Absolute quantitation of D2HG present in an incubation of IDH1 mutants with αKG and NADPH. Measurements are reported as a calculated mean ± S.E. Only trace amounts of ICT (<0.1 nmol, based on limits of detection) were generated under these experimental conditions, indicating that NADPH oxidation was coupled to D2HG production, rather than ICT production.

Figure 6.

Structural models of experimental IDH1 mutants. The structure of R132H IDH1 complexed with αKG, NADP⁺, and Ca²⁺ (PDB 4KZO (27)) was used to model mutations of the tool IDH1 mutations. R132H IDH1 is shown in orange, R132Q in magenta, R132N in cyan, R132A in dark blue, R132K in black, and R132W in purple. Substrates and residues that are mutated are highlighted in stick format, as well as catalytic residue Tyr-139. Ca²⁺ is shown as a sphere. Ligand restraint generation and optimization of provided cif files were generated using eLBOW in the Phenix software suite (35), and mutations were made using Coot (54). Geometry Minimization (Phenix software suite) (35) was used to regularize geometries of the models, with 500 iterations and 5 macro cycles.

Figure 7.

Comparisons of catalytic efficiency by IDH1 with mutations at residue 132. The observed rate constants (k_obs) were calculated from the linear range of the slopes of plots of concentration versus time, and then fit to a hyperbolic equation to generate k_cat and K_m values.
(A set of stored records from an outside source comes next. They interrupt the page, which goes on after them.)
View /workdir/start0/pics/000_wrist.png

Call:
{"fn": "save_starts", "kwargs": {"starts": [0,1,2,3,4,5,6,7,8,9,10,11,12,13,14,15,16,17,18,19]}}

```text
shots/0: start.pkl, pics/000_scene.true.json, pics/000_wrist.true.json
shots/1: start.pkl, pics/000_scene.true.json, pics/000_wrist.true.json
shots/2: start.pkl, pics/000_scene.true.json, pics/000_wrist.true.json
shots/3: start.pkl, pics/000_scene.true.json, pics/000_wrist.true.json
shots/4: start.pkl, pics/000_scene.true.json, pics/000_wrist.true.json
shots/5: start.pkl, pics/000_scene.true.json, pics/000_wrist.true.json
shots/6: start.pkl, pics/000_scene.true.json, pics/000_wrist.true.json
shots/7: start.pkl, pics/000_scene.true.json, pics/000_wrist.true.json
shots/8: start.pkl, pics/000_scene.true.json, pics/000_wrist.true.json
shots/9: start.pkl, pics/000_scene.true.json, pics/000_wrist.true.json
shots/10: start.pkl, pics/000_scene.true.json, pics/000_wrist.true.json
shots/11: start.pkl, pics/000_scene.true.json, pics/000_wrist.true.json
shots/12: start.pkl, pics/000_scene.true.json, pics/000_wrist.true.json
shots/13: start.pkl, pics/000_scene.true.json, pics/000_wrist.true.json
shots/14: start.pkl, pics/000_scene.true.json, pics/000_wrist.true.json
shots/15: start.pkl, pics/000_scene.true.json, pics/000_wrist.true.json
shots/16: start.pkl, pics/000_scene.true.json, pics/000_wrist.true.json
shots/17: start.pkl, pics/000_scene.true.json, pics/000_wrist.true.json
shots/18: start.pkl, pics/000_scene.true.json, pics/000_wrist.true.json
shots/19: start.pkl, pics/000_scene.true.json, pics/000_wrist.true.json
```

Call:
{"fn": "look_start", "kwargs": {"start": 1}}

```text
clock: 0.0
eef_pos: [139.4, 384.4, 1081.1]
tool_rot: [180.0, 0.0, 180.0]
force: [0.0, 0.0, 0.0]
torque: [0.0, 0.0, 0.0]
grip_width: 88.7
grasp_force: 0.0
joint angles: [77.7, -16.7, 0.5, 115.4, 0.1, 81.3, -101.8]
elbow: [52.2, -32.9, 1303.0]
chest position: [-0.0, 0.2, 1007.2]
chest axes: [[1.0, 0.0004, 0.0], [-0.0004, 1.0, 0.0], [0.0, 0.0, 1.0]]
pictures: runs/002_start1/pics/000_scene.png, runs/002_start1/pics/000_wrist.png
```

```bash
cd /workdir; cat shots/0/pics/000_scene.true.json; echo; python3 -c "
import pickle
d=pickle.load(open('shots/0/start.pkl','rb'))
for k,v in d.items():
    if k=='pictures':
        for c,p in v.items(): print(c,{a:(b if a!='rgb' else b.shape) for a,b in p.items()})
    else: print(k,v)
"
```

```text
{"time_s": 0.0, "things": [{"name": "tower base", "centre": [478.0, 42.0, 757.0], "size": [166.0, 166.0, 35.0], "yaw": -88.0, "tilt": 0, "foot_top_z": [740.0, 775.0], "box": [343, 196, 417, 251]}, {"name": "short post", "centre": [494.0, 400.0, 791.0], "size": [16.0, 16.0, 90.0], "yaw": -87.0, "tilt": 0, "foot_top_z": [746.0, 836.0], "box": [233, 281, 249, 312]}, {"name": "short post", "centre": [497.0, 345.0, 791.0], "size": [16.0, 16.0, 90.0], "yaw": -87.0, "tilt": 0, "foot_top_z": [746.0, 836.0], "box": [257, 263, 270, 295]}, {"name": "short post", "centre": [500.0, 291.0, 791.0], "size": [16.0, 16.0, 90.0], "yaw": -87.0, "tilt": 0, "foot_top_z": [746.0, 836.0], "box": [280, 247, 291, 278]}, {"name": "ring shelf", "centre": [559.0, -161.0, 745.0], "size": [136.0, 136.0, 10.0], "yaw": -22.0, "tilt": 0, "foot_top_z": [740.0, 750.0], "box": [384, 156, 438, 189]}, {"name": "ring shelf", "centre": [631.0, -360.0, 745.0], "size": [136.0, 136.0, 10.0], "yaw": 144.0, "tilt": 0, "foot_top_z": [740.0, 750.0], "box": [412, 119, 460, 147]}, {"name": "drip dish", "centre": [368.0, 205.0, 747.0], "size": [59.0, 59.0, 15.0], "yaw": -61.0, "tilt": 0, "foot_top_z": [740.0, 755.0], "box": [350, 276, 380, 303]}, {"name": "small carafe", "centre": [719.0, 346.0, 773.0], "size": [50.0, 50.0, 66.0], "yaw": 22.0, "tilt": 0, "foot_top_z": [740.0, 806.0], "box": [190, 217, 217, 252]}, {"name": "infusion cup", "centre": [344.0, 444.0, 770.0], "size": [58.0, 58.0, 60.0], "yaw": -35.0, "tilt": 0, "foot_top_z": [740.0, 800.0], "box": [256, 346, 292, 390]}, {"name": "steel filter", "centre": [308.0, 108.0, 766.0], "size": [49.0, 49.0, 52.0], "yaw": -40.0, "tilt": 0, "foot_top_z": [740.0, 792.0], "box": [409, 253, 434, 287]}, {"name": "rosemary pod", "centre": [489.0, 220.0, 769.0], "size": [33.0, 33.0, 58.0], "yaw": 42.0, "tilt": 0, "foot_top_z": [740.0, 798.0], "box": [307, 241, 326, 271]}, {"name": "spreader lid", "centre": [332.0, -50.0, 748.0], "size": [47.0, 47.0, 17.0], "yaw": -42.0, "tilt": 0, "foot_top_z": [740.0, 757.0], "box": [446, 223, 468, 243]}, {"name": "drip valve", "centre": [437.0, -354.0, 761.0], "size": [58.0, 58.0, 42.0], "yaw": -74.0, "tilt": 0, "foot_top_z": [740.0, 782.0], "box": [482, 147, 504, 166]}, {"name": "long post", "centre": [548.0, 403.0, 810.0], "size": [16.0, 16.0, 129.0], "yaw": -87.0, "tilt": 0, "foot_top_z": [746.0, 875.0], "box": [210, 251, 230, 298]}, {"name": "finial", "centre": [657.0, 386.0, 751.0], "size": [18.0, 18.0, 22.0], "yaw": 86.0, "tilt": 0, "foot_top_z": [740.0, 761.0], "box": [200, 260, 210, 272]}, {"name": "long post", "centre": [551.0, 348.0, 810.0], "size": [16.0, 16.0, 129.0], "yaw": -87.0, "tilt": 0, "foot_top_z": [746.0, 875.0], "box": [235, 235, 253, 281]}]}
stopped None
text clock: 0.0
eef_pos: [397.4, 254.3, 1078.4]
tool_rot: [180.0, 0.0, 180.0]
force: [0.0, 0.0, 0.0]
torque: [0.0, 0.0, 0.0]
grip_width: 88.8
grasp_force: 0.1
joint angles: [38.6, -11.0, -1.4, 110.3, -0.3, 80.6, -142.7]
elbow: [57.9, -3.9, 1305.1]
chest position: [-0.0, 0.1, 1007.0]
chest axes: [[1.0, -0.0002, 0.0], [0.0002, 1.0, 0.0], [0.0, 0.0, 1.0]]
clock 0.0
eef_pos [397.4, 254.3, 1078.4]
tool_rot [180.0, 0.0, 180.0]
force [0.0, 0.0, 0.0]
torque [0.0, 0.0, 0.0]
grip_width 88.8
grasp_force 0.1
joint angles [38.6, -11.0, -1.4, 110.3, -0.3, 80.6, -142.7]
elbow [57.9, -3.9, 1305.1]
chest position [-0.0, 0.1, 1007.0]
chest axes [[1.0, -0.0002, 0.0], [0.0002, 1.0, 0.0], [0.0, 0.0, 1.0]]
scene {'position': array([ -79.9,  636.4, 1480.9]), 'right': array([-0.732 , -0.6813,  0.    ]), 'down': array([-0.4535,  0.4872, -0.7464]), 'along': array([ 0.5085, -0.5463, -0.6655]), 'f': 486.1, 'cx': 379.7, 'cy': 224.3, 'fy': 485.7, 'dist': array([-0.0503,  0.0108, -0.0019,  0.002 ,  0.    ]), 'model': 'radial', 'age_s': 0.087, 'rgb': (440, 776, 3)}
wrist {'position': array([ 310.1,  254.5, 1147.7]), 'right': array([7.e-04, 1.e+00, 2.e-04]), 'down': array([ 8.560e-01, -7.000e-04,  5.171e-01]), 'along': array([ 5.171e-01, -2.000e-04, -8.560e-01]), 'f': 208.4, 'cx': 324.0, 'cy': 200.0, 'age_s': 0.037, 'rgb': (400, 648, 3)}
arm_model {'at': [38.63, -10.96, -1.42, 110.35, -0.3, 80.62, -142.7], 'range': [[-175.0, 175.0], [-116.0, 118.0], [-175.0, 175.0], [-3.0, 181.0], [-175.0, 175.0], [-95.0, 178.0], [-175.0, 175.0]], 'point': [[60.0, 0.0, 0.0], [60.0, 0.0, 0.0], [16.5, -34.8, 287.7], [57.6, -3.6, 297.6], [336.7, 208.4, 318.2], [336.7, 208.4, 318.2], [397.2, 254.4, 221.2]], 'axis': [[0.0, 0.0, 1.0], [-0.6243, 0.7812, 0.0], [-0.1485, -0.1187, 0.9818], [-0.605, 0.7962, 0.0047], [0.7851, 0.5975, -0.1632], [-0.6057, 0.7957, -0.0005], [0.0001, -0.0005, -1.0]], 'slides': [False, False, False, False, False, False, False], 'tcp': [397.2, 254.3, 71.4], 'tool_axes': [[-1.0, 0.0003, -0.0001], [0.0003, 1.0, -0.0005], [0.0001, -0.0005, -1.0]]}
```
All experiments were performed at 37 °C. These catalytic parameters result from fits of kinetic data resulting from two different enzyme preparations to ensure reproducibility. A, relative catalytic efficiencies (k_cat/K_m) of the conversion of ICT to αKG using K_m values for ICT are plotted against relative hydrophobicity (43). B, relative catalytic efficiencies (k_cat/K_m) of the conversion of ICT to αKG using K_m values for ICT are plotted against van der Waals volume (44). C, relative catalytic efficiencies (k_cat/K_m) of the conversion of αKG to D2HG using K_m values for αKG are plotted against relative hydrophobicity (43). D, relative catalytic efficiencies (k_cat/K_m) of the conversion of αKG to D2HG using K_m values for αKG are plotted against van der Waals volume (44).